Within two hours the four man tent was in place and the fire pit was set up. The gas cans were safely stored in the woods but away from overhead branches. The skiff line had to be restrung because it wfas too weathered. This time when the men said, “You’re on your own”, there was no fear. Eric had figured it out: if anyone came for him it would be ‘him or them’. Eric was determined to be the last man standing.

   The barge’s skiff headed for Mickey’s campsite and got there just about the time that the barge was leaving the bay.  Eric put down his twenty-five power binoculars and started to fix the evening meal of canned corned beef with hard tack, followed by a square of Hershey bar held in the mouth while smoking. The nightly sea breeze was headed for the land. For now, it was a warm breeze but would soon turn cool. Eric raised his binoculars to the north and watched a shadowy figure moving next to the small campfire.  He wanted to talk to Mickey but the radios for the bay were not yet available.
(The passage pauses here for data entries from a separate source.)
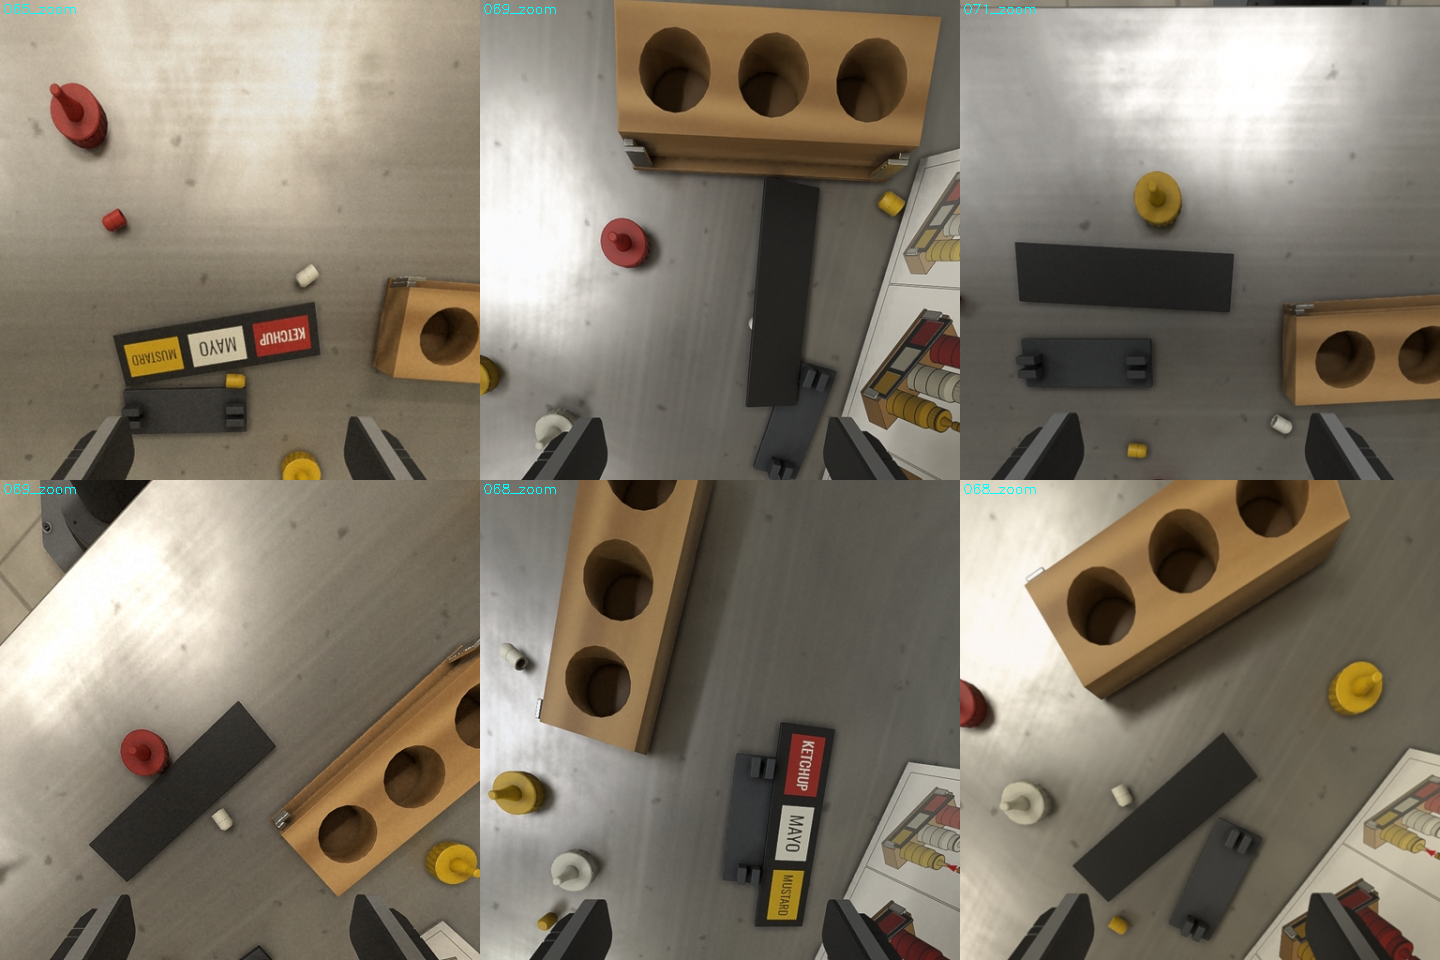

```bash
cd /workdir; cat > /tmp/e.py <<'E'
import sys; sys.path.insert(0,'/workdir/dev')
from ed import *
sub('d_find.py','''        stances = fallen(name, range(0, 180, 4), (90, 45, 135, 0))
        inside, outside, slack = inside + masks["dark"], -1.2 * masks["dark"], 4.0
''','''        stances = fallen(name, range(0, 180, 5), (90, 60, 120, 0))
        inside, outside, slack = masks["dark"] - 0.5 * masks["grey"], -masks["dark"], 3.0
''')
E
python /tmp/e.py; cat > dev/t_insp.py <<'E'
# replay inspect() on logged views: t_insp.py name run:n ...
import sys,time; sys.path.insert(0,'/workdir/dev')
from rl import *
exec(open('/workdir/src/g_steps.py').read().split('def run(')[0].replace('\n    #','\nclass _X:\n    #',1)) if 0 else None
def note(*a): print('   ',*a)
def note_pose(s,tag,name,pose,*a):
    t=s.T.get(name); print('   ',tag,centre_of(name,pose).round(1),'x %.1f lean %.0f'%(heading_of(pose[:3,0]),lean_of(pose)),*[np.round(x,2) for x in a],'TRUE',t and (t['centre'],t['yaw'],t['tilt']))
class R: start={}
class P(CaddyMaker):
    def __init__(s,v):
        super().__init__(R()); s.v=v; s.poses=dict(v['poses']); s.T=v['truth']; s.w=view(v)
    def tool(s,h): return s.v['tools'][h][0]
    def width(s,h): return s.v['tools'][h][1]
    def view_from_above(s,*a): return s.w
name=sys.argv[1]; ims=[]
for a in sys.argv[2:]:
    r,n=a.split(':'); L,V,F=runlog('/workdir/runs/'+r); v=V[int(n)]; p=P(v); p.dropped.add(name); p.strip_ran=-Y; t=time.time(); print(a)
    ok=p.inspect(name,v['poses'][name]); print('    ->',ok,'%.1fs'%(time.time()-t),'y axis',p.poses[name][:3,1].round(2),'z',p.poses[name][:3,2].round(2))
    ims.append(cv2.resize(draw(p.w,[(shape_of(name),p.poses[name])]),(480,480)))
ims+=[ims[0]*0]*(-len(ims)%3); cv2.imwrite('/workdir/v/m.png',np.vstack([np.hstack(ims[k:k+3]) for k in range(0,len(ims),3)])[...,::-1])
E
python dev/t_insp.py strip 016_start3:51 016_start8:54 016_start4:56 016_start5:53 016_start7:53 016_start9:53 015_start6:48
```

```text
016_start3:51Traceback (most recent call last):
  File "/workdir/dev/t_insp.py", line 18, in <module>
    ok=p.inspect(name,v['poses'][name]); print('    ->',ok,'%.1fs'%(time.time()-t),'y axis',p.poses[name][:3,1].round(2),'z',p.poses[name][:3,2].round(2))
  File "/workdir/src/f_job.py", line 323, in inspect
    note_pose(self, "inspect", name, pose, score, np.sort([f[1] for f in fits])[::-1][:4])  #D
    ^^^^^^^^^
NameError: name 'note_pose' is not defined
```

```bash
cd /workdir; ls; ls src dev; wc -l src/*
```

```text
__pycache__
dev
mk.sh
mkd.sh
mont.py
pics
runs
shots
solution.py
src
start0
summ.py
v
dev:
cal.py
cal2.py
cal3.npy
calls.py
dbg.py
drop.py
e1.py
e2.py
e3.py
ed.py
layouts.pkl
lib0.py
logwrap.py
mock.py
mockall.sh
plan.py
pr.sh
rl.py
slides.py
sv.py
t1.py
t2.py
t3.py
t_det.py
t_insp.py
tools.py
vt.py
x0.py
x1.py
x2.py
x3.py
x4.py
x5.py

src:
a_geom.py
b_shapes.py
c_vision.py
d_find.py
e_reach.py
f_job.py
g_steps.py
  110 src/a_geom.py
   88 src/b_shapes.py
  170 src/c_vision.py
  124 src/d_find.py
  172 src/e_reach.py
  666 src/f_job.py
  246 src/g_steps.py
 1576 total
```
  It was well past midnight before the two friends decided to let their campfires die.  With the fires no longer competing with the moon and the stars, it was a world of blacks and grays. The retreating tide offered a rhythm that could have been used to conduct a symphonic orchestra.  Softly, the ocean washed the beach of the daily activities. It cleaned the rocks, took back any wood that was still loose, and stranded any sea life that did not yield to the sea’s demand to come back home. The trees were gigantic columns that seemed to neither protect nor defend anything except the insomniac creatures of the night: hunting…and being hunted.